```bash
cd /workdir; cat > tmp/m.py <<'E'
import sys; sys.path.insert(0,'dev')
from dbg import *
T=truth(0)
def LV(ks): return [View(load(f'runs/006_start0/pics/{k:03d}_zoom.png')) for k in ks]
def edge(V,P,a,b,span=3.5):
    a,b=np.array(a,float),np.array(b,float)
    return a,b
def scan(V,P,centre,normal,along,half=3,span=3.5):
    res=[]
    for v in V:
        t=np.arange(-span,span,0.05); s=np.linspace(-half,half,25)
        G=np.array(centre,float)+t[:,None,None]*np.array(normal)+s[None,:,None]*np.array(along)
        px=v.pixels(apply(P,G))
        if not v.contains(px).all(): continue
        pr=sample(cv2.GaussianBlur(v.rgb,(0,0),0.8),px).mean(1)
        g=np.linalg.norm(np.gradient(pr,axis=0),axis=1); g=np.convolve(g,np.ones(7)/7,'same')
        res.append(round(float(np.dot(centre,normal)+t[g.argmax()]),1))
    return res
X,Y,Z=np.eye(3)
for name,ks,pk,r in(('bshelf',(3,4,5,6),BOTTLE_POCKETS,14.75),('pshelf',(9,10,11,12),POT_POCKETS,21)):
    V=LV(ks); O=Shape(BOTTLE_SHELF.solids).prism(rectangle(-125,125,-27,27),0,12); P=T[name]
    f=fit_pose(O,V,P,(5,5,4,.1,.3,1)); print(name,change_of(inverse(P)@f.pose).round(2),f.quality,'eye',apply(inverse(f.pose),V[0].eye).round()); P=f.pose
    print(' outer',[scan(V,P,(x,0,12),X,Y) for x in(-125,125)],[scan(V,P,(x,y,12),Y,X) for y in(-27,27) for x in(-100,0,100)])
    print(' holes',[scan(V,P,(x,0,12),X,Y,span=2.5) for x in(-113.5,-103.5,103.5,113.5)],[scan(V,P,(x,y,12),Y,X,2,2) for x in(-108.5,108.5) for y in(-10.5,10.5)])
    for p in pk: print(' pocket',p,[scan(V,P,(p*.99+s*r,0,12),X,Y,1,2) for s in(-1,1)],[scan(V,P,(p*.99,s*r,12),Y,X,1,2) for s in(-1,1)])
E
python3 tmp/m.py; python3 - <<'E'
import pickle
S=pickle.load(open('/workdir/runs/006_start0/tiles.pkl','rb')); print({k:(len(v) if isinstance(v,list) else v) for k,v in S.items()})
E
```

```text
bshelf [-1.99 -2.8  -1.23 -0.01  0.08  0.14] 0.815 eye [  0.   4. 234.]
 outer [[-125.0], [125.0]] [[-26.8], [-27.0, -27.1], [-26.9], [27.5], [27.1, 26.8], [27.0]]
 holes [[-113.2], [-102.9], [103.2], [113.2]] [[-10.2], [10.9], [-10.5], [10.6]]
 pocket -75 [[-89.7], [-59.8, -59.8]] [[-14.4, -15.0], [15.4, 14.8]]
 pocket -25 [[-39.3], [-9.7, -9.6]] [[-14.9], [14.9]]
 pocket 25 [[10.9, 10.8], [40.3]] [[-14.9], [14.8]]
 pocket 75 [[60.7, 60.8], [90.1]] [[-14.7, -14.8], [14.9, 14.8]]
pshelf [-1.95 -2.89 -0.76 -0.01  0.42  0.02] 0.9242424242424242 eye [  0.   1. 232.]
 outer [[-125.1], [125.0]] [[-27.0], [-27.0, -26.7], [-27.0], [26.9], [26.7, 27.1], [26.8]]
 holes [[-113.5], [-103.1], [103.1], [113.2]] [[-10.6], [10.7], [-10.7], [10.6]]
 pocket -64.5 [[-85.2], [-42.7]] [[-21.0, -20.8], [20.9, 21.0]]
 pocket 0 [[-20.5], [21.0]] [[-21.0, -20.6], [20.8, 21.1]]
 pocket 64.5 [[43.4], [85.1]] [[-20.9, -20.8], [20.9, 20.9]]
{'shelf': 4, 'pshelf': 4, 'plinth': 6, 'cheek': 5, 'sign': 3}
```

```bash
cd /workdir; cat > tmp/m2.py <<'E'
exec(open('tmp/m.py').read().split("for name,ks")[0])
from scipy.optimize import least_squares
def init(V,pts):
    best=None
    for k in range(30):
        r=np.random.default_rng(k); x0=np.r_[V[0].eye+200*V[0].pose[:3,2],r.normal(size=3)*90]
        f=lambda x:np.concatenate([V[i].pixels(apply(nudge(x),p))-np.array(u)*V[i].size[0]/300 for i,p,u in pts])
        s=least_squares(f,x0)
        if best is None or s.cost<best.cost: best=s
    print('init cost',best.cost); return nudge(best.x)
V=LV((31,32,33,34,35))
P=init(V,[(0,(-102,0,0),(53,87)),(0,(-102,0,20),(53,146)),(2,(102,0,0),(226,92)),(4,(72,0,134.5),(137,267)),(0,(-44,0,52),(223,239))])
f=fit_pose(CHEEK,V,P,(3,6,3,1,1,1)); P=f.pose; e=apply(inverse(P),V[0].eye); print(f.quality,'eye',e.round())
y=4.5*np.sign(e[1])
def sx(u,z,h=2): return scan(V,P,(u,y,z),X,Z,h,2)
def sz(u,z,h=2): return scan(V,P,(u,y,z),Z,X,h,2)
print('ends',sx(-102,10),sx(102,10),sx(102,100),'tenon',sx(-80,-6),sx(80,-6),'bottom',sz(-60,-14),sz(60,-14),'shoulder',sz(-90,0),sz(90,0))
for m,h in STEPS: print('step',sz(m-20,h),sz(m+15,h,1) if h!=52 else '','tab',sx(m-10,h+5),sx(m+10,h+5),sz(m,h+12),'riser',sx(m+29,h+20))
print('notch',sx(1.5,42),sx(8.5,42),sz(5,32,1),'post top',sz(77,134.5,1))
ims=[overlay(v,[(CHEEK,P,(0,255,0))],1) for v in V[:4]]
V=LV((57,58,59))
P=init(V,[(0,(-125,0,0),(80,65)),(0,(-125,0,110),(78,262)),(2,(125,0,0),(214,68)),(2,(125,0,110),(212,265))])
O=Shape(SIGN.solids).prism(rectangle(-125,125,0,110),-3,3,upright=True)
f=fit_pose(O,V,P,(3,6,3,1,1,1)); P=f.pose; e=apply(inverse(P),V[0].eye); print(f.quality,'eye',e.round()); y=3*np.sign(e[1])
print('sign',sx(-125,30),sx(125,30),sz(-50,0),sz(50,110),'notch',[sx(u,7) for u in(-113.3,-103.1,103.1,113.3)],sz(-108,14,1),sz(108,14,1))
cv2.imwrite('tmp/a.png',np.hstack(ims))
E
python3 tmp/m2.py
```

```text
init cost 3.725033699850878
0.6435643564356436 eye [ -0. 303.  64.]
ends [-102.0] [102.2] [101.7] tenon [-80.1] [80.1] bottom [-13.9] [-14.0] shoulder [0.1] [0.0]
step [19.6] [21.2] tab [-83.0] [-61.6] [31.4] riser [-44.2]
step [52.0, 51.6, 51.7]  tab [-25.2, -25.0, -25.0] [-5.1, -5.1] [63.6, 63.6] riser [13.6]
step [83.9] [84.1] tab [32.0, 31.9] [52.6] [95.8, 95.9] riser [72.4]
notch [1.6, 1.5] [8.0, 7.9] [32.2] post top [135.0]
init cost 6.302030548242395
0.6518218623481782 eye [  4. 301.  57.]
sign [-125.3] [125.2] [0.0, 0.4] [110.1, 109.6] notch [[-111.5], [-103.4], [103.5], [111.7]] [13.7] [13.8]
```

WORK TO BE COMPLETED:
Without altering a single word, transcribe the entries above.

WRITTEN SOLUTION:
```bash
cd /workdir; cat > tmp/m.py <<'E'
import sys; sys.path.insert(0,'dev')
from dbg import *
T=truth(0)
def LV(ks): return [View(load(f'runs/006_start0/pics/{k:03d}_zoom.png')) for k in ks]
def edge(V,P,a,b,span=3.5):
    a,b=np.array(a,float),np.array(b,float)
    return a,b
def scan(V,P,centre,normal,along,half=3,span=3.5):
    res=[]
    for v in V:
        t=np.arange(-span,span,0.05); s=np.linspace(-half,half,25)
        G=np.array(centre,float)+t[:,None,None]*np.array(normal)+s[None,:,None]*np.array(along)
        px=v.pixels(apply(P,G))
        if not v.contains(px).all(): continue
        pr=sample(cv2.GaussianBlur(v.rgb,(0,0),0.8),px).mean(1)
        g=np.linalg.norm(np.gradient(pr,axis=0),axis=1); g=np.convolve(g,np.ones(7)/7,'same')
        res.append(round(float(np.dot(centre,normal)+t[g.argmax()]),1))
    return res
X,Y,Z=np.eye(3)
for name,ks,pk,r in(('bshelf',(3,4,5,6),BOTTLE_POCKETS,14.75),('pshelf',(9,10,11,12),POT_POCKETS,21)):
    V=LV(ks); O=Shape(BOTTLE_SHELF.solids).prism(rectangle(-125,125,-27,27),0,12); P=T[name]
    f=fit_pose(O,V,P,(5,5,4,.1,.3,1)); print(name,change_of(inverse(P)@f.pose).round(2),f.quality,'eye',apply(inverse(f.pose),V[0].eye).round()); P=f.pose
    print(' outer',[scan(V,P,(x,0,12),X,Y) for x in(-125,125)],[scan(V,P,(x,y,12),Y,X) for y in(-27,27) for x in(-100,0,100)])
    print(' holes',[scan(V,P,(x,0,12),X,Y,span=2.5) for x in(-113.5,-103.5,103.5,113.5)],[scan(V,P,(x,y,12),Y,X,2,2) for x in(-108.5,108.5) for y in(-10.5,10.5)])
    for p in pk: print(' pocket',p,[scan(V,P,(p*.99+s*r,0,12),X,Y,1,2) for s in(-1,1)],[scan(V,P,(p*.99,s*r,12),Y,X,1,2) for s in(-1,1)])
E
python3 tmp/m.py; python3 - <<'E'
import pickle
S=pickle.load(open('/workdir/runs/006_start0/tiles.pkl','rb')); print({k:(len(v) if isinstance(v,list) else v) for k,v in S.items()})
E
```

```text
bshelf [-1.99 -2.8  -1.23 -0.01  0.08  0.14] 0.815 eye [  0.   4. 234.]
 outer [[-125.0], [125.0]] [[-26.8], [-27.0, -27.1], [-26.9], [27.5], [27.1, 26.8], [27.0]]
 holes [[-113.2], [-102.9], [103.2], [113.2]] [[-10.2], [10.9], [-10.5], [10.6]]
 pocket -75 [[-89.7], [-59.8, -59.8]] [[-14.4, -15.0], [15.4, 14.8]]
 pocket -25 [[-39.3], [-9.7, -9.6]] [[-14.9], [14.9]]
 pocket 25 [[10.9, 10.8], [40.3]] [[-14.9], [14.8]]
 pocket 75 [[60.7, 60.8], [90.1]] [[-14.7, -14.8], [14.9, 14.8]]
pshelf [-1.95 -2.89 -0.76 -0.01  0.42  0.02] 0.9242424242424242 eye [  0.   1. 232.]
 outer [[-125.1], [125.0]] [[-27.0], [-27.0, -26.7], [-27.0], [26.9], [26.7, 27.1], [26.8]]
 holes [[-113.5], [-103.1], [103.1], [113.2]] [[-10.6], [10.7], [-10.7], [10.6]]
 pocket -64.5 [[-85.2], [-42.7]] [[-21.0, -20.8], [20.9, 21.0]]
 pocket 0 [[-20.5], [21.0]] [[-21.0, -20.6], [20.8, 21.1]]
 pocket 64.5 [[43.4], [85.1]] [[-20.9, -20.8], [20.9, 20.9]]
{'shelf': 4, 'pshelf': 4, 'plinth': 6, 'cheek': 5, 'sign': 3}
```

```bash
cd /workdir; cat > tmp/m2.py <<'E'
exec(open('tmp/m.py').read().split("for name,ks")[0])
from scipy.optimize import least_squares
def init(V,pts):
    best=None
    for k in range(30):
        r=np.random.default_rng(k); x0=np.r_[V[0].eye+200*V[0].pose[:3,2],r.normal(size=3)*90]
        f=lambda x:np.concatenate([V[i].pixels(apply(nudge(x),p))-np.array(u)*V[i].size[0]/300 for i,p,u in pts])
        s=least_squares(f,x0)
        if best is None or s.cost<best.cost: best=s
    print('init cost',best.cost); return nudge(best.x)
V=LV((31,32,33,34,35))
P=init(V,[(0,(-102,0,0),(53,87)),(0,(-102,0,20),(53,146)),(2,(102,0,0),(226,92)),(4,(72,0,134.5),(137,267)),(0,(-44,0,52),(223,239))])
f=fit_pose(CHEEK,V,P,(3,6,3,1,1,1)); P=f.pose; e=apply(inverse(P),V[0].eye); print(f.quality,'eye',e.round())
y=4.5*np.sign(e[1])
def sx(u,z,h=2): return scan(V,P,(u,y,z),X,Z,h,2)
def sz(u,z,h=2): return scan(V,P,(u,y,z),Z,X,h,2)
print('ends',sx(-102,10),sx(102,10),sx(102,100),'tenon',sx(-80,-6),sx(80,-6),'bottom',sz(-60,-14),sz(60,-14),'shoulder',sz(-90,0),sz(90,0))
for m,h in STEPS: print('step',sz(m-20,h),sz(m+15,h,1) if h!=52 else '','tab',sx(m-10,h+5),sx(m+10,h+5),sz(m,h+12),'riser',sx(m+29,h+20))
print('notch',sx(1.5,42),sx(8.5,42),sz(5,32,1),'post top',sz(77,134.5,1))
ims=[overlay(v,[(CHEEK,P,(0,255,0))],1) for v in V[:4]]
V=LV((57,58,59))
P=init(V,[(0,(-125,0,0),(80,65)),(0,(-125,0,110),(78,262)),(2,(125,0,0),(214,68)),(2,(125,0,110),(212,265))])
O=Shape(SIGN.solids).prism(rectangle(-125,125,0,110),-3,3,upright=True)
f=fit_pose(O,V,P,(3,6,3,1,1,1)); P=f.pose; e=apply(inverse(P),V[0].eye); print(f.quality,'eye',e.round()); y=3*np.sign(e[1])
print('sign',sx(-125,30),sx(125,30),sz(-50,0),sz(50,110),'notch',[sx(u,7) for u in(-113.3,-103.1,103.1,113.3)],sz(-108,14,1),sz(108,14,1))
cv2.imwrite('tmp/a.png',np.hstack(ims))
E
python3 tmp/m2.py
```

```text
init cost 3.725033699850878
0.6435643564356436 eye [ -0. 303.  64.]
ends [-102.0] [102.2] [101.7] tenon [-80.1] [80.1] bottom [-13.9] [-14.0] shoulder [0.1] [0.0]
step [19.6] [21.2] tab [-83.0] [-61.6] [31.4] riser [-44.2]
step [52.0, 51.6, 51.7]  tab [-25.2, -25.0, -25.0] [-5.1, -5.1] [63.6, 63.6] riser [13.6]
step [83.9] [84.1] tab [32.0, 31.9] [52.6] [95.8, 95.9] riser [72.4]
notch [1.6, 1.5] [8.0, 7.9] [32.2] post top [135.0]
init cost 6.302030548242395
0.6518218623481782 eye [  4. 301.  57.]
sign [-125.3] [125.2] [0.0, 0.4] [110.1, 109.6] notch [[-111.5], [-103.4], [103.5], [111.7]] [13.7] [13.8]
```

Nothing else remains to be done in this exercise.